В те немногие часы, когда она лежала более покойно, я садилась у ее кровати, чтобы поболтать с нею. Она поднимала свои распухшие красные веки, а в глазах, по обыкновению, стояли все еще невыплаканные слезы; в лице не было ни кровинки, губы вздрагивали от сердечной муки.
– Не правда ли? – сказала она мне однажды, – какое глубокое значение имеют кресты на могилах? Крест – символ страдания… Вся жизнь – одно страдание! – И она снова разрыдалась. Когда я старалась направлять ее внимание на что-нибудь другое или предлагала ей почитать, она, отрицательно качая головой, давала знать, что это ее не интересует, и чаще всего возвращалась к разговору о «происшествии», которое разбило ее счастье, подробно расспрашивала обо всем, что предшествовало печальному инциденту. И этот разговор, как и решительно все, кончался рыданиями и слезами. Сообщила я ей и рассказ Маньковича о его жизни в деревне и о его женитьбе. Хотя при этом слезы текли по ее щекам, но мне казалось, что уже ничто не могло послужить в ее глазах оправданием для него.
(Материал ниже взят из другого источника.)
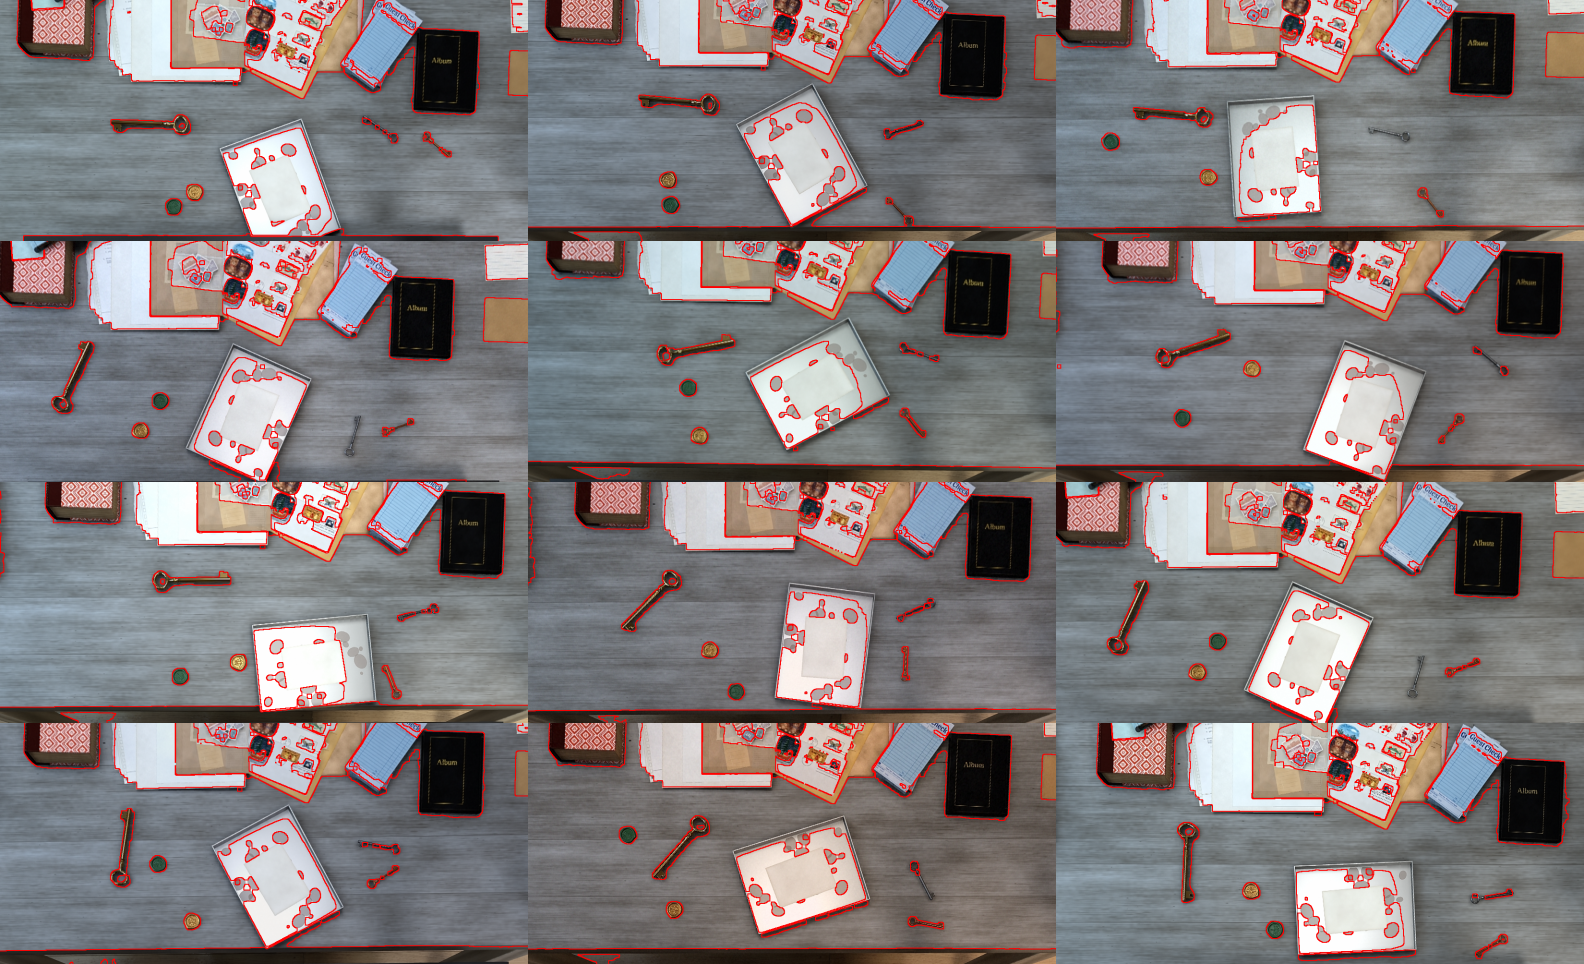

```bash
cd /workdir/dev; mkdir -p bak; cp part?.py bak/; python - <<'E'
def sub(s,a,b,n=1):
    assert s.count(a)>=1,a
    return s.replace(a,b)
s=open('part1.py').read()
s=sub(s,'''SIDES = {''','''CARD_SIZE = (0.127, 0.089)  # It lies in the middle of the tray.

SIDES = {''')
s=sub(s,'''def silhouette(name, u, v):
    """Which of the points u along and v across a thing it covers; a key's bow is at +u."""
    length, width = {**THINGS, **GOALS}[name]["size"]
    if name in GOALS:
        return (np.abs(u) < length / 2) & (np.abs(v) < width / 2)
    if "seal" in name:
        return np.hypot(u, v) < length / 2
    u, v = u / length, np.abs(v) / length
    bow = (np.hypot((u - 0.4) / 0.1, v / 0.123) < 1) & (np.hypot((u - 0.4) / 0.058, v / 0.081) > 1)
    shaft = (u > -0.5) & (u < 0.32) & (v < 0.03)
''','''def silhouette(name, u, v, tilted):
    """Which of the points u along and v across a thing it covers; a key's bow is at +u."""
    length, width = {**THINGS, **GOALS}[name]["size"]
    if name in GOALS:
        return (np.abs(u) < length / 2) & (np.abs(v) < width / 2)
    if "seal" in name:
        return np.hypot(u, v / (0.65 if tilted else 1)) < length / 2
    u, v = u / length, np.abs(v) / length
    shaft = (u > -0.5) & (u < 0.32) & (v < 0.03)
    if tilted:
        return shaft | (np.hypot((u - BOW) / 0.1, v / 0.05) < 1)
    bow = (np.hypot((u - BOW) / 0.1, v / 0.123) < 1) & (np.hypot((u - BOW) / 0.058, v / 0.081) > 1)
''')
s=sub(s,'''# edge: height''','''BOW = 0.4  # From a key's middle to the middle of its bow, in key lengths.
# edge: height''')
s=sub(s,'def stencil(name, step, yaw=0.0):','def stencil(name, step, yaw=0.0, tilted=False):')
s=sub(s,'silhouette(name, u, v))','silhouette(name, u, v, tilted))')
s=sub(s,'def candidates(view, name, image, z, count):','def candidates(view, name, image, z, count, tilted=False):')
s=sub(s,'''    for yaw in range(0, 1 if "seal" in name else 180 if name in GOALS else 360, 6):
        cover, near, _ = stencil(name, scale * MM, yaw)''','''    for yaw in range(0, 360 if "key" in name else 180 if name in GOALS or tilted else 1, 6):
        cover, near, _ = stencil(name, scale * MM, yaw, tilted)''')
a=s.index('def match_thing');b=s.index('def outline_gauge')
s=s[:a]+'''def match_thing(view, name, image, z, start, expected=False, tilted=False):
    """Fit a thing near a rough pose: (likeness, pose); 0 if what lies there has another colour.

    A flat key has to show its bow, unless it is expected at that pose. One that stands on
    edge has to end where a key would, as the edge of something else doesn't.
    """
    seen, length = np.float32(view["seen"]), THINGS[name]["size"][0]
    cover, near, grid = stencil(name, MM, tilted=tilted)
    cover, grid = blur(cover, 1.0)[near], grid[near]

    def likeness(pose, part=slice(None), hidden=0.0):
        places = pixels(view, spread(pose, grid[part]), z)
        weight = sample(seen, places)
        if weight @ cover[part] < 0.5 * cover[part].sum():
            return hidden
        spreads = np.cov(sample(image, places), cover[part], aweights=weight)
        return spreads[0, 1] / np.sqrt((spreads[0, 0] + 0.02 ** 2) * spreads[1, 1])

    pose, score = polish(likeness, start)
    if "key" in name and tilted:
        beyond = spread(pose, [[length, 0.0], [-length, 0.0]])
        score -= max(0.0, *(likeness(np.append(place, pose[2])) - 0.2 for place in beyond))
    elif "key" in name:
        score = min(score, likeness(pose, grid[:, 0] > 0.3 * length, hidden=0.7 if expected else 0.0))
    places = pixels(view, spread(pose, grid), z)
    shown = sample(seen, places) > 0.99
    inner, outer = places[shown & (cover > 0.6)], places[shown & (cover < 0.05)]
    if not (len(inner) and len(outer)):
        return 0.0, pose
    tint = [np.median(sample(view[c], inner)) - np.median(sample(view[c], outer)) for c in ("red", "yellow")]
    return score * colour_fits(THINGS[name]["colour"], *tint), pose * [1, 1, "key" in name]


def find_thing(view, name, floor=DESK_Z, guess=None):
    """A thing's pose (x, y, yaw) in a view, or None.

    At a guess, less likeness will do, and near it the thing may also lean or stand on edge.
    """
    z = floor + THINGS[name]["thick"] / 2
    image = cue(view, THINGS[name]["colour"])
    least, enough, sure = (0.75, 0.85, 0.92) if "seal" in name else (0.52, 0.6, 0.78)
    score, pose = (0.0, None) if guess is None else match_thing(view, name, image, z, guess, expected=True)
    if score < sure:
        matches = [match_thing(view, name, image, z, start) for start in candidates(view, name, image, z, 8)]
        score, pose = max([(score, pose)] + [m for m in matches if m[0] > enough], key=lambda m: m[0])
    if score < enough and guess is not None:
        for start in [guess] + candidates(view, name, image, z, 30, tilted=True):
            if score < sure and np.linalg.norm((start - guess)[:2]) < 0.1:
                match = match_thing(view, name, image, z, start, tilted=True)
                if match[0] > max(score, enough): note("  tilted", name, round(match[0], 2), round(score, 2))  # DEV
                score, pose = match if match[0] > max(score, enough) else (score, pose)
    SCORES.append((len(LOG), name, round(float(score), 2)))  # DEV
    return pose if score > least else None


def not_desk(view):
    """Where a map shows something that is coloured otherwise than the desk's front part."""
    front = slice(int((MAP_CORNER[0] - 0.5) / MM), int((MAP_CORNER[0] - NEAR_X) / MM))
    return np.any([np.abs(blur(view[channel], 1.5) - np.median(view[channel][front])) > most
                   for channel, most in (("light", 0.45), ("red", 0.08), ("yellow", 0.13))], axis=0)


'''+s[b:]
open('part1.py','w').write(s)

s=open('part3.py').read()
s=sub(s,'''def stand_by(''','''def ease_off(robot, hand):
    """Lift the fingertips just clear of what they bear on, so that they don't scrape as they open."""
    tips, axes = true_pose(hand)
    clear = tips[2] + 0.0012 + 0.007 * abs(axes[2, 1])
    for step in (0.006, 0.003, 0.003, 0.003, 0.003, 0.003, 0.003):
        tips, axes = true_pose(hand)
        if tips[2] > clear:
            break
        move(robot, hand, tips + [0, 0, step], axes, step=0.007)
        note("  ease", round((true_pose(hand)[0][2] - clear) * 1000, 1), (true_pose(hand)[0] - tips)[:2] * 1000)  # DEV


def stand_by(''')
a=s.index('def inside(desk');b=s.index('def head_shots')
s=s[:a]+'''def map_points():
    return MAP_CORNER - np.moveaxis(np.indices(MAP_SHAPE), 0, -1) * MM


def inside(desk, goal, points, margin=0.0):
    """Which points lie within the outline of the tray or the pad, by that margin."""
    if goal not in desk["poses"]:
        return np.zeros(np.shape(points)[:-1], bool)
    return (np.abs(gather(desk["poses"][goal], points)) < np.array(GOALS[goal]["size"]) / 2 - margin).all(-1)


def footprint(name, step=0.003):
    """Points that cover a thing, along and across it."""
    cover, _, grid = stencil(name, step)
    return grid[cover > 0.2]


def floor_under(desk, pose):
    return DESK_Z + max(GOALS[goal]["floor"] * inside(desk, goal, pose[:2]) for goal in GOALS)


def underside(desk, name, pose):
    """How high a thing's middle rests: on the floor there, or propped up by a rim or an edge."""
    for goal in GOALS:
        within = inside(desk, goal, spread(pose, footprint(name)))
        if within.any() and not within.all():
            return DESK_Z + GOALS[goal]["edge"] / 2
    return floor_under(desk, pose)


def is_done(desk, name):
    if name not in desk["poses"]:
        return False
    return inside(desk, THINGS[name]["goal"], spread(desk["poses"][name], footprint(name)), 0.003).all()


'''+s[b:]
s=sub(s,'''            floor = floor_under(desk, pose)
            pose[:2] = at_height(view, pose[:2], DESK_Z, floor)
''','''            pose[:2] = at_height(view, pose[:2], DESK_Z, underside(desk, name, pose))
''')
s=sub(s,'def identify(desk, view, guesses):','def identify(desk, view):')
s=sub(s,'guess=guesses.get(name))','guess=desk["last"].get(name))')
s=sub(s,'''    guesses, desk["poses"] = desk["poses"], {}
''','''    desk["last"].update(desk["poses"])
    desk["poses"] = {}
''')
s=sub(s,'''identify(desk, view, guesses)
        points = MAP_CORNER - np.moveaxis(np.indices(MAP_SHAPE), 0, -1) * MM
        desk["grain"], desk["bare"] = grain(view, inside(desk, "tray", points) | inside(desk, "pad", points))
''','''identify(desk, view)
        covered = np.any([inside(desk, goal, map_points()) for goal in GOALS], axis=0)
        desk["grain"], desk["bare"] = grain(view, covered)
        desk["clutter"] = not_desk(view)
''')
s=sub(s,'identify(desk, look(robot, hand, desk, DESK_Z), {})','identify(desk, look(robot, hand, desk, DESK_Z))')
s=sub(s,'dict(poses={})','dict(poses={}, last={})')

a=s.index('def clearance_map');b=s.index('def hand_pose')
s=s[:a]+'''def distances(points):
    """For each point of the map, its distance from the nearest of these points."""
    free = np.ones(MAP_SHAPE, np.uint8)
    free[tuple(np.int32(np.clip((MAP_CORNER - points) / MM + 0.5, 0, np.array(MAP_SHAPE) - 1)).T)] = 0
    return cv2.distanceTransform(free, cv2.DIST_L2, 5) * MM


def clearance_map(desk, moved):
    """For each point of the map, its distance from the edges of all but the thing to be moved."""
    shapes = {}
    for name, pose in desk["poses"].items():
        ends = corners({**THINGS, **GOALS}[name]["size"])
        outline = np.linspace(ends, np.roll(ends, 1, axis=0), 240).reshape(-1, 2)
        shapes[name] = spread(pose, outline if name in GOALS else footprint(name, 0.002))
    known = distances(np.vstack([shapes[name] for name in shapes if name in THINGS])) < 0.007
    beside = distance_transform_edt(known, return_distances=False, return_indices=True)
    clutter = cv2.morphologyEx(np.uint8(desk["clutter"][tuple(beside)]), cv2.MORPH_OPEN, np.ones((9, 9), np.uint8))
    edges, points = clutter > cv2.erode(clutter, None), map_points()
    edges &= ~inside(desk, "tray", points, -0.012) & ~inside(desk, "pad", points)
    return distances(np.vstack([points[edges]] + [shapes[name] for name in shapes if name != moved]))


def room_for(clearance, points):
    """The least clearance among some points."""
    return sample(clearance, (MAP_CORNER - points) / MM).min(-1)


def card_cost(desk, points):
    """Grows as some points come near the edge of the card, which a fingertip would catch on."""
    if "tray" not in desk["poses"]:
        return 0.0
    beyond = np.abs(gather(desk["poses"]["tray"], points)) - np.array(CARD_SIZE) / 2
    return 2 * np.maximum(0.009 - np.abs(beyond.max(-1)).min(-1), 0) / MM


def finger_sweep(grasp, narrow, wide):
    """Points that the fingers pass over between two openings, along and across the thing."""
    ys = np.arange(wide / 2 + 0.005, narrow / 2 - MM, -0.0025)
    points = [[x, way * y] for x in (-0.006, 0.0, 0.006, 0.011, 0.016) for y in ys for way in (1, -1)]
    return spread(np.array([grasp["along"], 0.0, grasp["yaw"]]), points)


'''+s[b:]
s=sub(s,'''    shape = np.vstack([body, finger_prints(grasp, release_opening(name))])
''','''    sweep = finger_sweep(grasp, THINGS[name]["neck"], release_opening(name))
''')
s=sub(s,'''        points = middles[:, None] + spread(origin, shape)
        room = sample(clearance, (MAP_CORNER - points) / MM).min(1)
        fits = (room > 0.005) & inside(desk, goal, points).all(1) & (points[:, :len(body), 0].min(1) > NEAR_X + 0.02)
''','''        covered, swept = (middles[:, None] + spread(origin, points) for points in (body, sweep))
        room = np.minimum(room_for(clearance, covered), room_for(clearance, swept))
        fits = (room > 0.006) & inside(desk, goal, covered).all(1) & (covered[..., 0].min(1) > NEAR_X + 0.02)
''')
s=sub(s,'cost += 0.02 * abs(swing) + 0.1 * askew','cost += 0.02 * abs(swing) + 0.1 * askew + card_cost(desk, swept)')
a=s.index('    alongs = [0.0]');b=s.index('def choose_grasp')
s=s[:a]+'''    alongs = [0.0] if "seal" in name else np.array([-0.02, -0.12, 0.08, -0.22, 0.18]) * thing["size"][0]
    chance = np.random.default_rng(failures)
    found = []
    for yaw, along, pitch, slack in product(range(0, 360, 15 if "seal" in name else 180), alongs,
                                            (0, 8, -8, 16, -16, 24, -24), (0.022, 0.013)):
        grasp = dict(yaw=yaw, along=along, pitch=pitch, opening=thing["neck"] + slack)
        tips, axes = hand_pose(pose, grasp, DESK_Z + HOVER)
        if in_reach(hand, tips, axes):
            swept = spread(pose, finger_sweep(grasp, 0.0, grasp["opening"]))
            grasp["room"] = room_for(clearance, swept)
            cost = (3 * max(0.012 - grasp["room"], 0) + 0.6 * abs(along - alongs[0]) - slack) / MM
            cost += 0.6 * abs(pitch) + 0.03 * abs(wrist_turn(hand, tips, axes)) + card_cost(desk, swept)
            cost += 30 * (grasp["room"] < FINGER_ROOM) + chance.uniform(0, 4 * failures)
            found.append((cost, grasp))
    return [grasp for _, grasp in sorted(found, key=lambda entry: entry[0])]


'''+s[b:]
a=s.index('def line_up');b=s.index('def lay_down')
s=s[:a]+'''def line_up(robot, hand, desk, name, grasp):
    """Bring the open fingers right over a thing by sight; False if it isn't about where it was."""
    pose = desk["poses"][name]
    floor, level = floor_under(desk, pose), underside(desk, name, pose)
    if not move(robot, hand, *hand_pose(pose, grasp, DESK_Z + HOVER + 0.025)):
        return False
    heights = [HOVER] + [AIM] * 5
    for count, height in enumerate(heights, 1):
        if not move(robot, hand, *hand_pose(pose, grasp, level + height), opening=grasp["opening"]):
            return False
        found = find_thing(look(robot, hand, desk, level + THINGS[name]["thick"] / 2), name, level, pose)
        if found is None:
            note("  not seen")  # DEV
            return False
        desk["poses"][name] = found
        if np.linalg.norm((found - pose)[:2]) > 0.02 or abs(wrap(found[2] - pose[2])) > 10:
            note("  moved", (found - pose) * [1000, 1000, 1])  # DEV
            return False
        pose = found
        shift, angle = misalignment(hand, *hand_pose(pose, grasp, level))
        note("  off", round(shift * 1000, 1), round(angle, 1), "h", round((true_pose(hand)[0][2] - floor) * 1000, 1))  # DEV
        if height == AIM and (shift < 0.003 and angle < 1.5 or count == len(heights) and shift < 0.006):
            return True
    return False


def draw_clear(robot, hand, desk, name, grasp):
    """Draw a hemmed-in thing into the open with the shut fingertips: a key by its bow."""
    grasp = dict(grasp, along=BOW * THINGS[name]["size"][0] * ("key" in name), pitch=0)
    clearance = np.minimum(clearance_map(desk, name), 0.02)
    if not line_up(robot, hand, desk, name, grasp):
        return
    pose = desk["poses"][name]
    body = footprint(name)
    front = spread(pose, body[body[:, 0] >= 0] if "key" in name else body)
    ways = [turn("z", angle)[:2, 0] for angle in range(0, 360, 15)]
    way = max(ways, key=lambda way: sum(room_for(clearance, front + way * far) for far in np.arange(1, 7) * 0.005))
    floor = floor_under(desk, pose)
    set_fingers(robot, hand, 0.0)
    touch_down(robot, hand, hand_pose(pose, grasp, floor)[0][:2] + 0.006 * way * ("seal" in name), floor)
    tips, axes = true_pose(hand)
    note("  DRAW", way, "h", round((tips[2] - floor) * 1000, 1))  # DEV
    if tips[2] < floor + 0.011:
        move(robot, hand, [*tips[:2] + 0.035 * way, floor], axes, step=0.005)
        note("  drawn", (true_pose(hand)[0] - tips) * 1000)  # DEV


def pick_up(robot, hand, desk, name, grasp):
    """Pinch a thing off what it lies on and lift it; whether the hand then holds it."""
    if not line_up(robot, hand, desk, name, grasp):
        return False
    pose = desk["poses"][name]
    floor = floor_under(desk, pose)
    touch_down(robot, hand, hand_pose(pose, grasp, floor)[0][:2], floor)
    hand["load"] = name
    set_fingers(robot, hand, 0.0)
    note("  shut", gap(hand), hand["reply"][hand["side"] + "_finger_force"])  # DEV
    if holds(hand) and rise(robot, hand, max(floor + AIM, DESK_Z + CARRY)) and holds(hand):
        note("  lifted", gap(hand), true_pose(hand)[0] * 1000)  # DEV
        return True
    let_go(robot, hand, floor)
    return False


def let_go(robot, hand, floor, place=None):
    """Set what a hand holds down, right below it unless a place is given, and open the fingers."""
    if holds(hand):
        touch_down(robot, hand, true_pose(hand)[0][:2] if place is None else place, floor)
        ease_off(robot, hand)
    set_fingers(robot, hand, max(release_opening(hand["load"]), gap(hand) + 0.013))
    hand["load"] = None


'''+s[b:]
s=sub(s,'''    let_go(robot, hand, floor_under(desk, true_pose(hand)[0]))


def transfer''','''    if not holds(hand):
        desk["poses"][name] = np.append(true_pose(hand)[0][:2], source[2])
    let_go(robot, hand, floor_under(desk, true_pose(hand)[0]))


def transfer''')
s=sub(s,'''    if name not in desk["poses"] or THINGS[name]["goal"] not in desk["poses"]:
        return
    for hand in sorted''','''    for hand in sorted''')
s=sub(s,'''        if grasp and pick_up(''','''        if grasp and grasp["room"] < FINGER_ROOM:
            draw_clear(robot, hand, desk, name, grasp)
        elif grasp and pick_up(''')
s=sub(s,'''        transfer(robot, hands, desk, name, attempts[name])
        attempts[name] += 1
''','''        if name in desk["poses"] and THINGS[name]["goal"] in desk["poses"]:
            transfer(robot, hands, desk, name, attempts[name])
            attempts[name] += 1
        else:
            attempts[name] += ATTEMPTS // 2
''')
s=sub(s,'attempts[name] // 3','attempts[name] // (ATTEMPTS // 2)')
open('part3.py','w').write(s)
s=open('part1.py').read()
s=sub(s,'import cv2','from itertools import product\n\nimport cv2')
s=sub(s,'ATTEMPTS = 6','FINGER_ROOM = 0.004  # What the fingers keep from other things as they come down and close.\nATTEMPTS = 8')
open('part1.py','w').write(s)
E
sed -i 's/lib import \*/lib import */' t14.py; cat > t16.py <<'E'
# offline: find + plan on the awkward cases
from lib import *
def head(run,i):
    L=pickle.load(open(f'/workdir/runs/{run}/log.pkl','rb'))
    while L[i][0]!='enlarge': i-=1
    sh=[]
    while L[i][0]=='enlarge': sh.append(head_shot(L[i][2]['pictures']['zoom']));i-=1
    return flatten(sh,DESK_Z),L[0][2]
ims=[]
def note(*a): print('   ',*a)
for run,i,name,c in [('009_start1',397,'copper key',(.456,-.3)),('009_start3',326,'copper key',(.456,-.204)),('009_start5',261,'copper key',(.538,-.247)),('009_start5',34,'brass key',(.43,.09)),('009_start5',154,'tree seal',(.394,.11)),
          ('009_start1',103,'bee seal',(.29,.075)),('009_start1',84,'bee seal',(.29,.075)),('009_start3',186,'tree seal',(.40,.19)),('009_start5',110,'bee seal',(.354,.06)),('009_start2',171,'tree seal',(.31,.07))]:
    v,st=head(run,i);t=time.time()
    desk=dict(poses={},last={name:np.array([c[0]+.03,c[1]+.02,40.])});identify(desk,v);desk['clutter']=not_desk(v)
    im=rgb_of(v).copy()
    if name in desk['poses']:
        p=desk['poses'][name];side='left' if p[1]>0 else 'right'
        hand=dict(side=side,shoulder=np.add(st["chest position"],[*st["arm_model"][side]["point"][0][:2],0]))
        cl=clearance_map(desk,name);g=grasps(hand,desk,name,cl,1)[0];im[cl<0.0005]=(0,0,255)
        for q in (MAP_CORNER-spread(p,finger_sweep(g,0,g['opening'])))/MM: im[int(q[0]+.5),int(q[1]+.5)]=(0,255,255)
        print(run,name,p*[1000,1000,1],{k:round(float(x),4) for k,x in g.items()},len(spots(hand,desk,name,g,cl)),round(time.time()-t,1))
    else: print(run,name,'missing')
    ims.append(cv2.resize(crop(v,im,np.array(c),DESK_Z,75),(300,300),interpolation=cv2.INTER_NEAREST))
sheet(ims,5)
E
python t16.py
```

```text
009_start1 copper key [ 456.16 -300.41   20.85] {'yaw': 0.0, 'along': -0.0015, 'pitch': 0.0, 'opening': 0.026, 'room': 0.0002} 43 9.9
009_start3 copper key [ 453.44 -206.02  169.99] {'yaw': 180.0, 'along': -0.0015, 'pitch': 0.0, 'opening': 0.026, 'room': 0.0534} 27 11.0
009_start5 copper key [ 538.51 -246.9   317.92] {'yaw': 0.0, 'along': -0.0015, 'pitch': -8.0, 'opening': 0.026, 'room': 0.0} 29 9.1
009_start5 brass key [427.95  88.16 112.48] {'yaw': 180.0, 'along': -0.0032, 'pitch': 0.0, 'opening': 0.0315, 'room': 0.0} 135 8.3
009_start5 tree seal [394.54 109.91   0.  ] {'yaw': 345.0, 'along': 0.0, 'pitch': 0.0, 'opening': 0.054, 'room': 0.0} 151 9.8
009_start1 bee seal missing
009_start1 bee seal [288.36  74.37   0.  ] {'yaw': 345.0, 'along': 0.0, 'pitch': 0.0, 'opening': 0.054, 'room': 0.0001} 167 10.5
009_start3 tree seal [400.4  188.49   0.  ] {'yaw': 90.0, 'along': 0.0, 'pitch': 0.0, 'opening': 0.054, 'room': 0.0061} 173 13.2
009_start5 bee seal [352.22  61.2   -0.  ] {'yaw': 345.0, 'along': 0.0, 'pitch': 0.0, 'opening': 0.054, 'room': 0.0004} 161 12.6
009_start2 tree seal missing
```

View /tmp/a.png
Заходил к ней побеседовать и Василий Иванович.
– У меня ничего, ничего нет впереди! – жаловалась она ему. – Ни бодрости, ни энергии, ни надежды. Все святое поругано, оплевано… В голове и сердце все пусто.
– Полноте, Антонина Николаевна, поправитесь и посмотрите на все иначе. Конечно, каждый страдает, кто несет аварию в личной жизни, но ведь у вас это страдание переходит все границы. Когда воспитание будет поставлено более благоразумно, когда самолюбие, сентиментализм и романтизм не будут подавлять всех душевных и физических сил, люди поймут, что миром должна двигать не одна только личная, эгоистическая любовь… Ведь вы умели находить нравственное удовлетворение в деятельной жизни. Почему же теперь, когда вы окрепнете, вам не приняться снова за труд? Вы разочаровались в любви, испытали на себе, до какой степени непрочны расчеты на личное счастье…
– Хотя я потеряю в вашем мнении, но должна сознаться, что я принадлежу к разряду тех жалких женщин, для которых общественная деятельность привлекательна только тогда, когда впереди есть надежда на личное счастье. И все-таки, несмотря на это, я никогда не собиралась всю жизнь наполнить одною любовью.